Leva já na cabeça a ideia de incluir uma
fadista no segundo volume do Rolling Stones Project, um projecto por si
liderado que convida gente de outras marés musicais a interpretar temas dos Stones
em colaboração com um dos históricos músicos da banda. Compra três CD às
escuras, por mero instinto, e foi amor à primeira audição. Para o disco, Ana
grava “Brown Sugar” e “No Expectations”.
Ao vivo, interpreta
este último com os Stones no Estádio Alvalade XXI. A partir daí, em várias
ocasiões, as digressões de Ana Moura e dos Rolling Stones coincidem nos mesmos
sítios.

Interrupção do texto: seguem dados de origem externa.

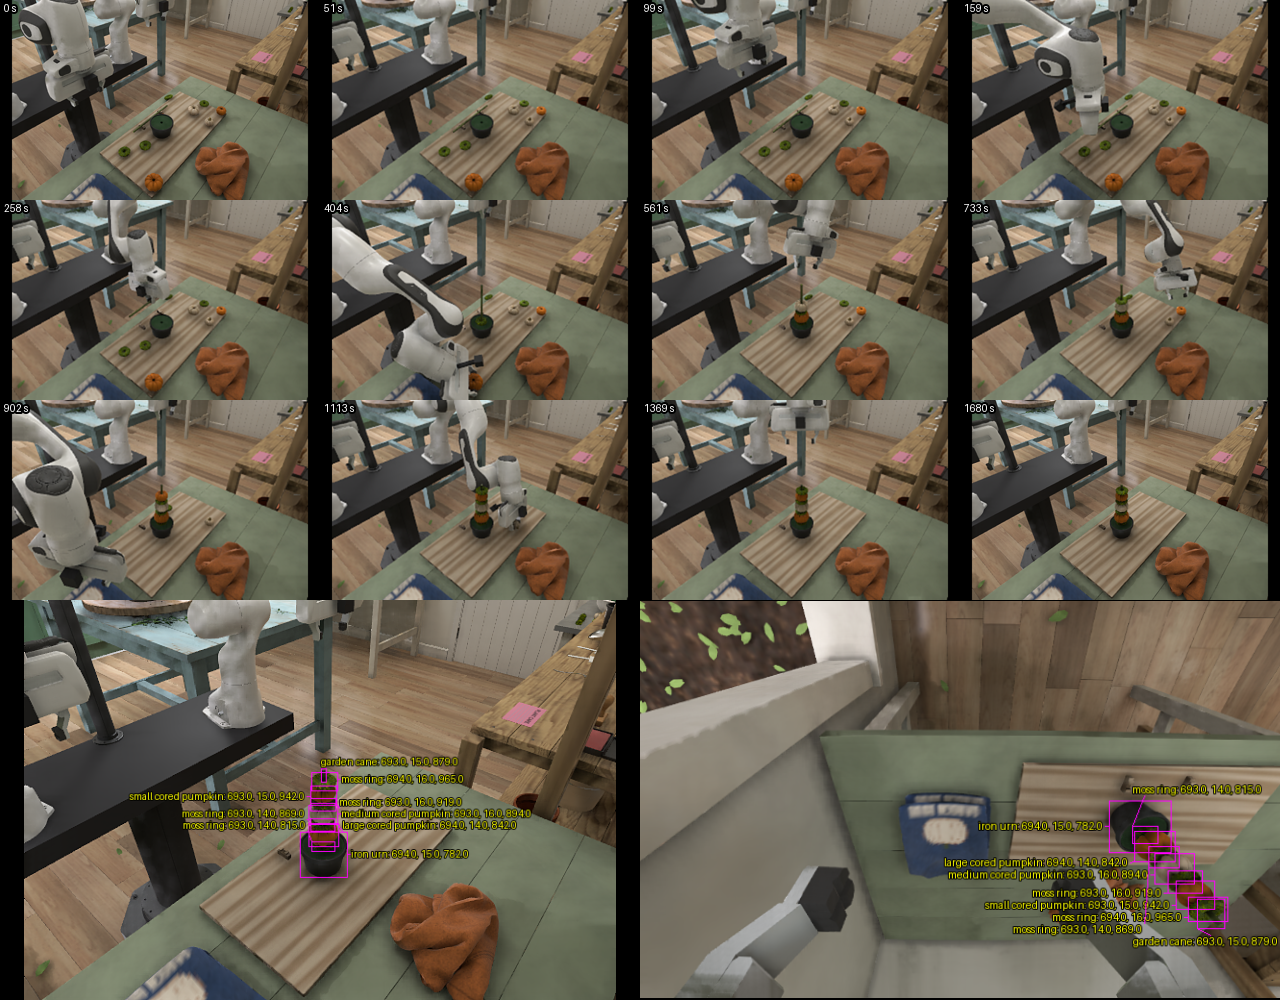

Numa delas, em São Francisco, Ries liga para a fadista e mostra-lhe uma
música que compôs a pensar na sua voz. “Velho Anjo”, entraria no disco seguinte
de Ana Moura, Para Além da Saudade (2007), depois de “afadistado” por um
arranjo de Jorge Fernando.
Um dos trunfos de
Para Além da Saudade, aliás, seria a rara participação de Fausto num disco
alheio. Ana, que crescera a ouvir o autor de Por Este Rio Acima, perdeu a
vergonha e pediu-lhe uma composição. Outra das autoras convidadas, desta vez a
compor expressamente para si, foi Amélia Muge. A troca com outras culturas
ficou então por conta de um dueto com o histórico cantor espanhol Patxi Andión.
Tim Ries, além de autor, deixaria também o seu saxofone impresso em dois temas
do disco – “Velho Anjo” e “A Sós com a Noite”. Graças ao tema “Os Búzios”, de
Jorge Fernando, o sucesso de Para Além da Saudade havia de escalar até níveis
inéditos na carreira de Ana Moura, acabando por gozar de dois grandes momentos
de consagração em Portugal através da actuação nos Coliseus de Lisboa e do
Porto. O álbum trar-lhe-ia ainda o Prémio Amália Rodrigues.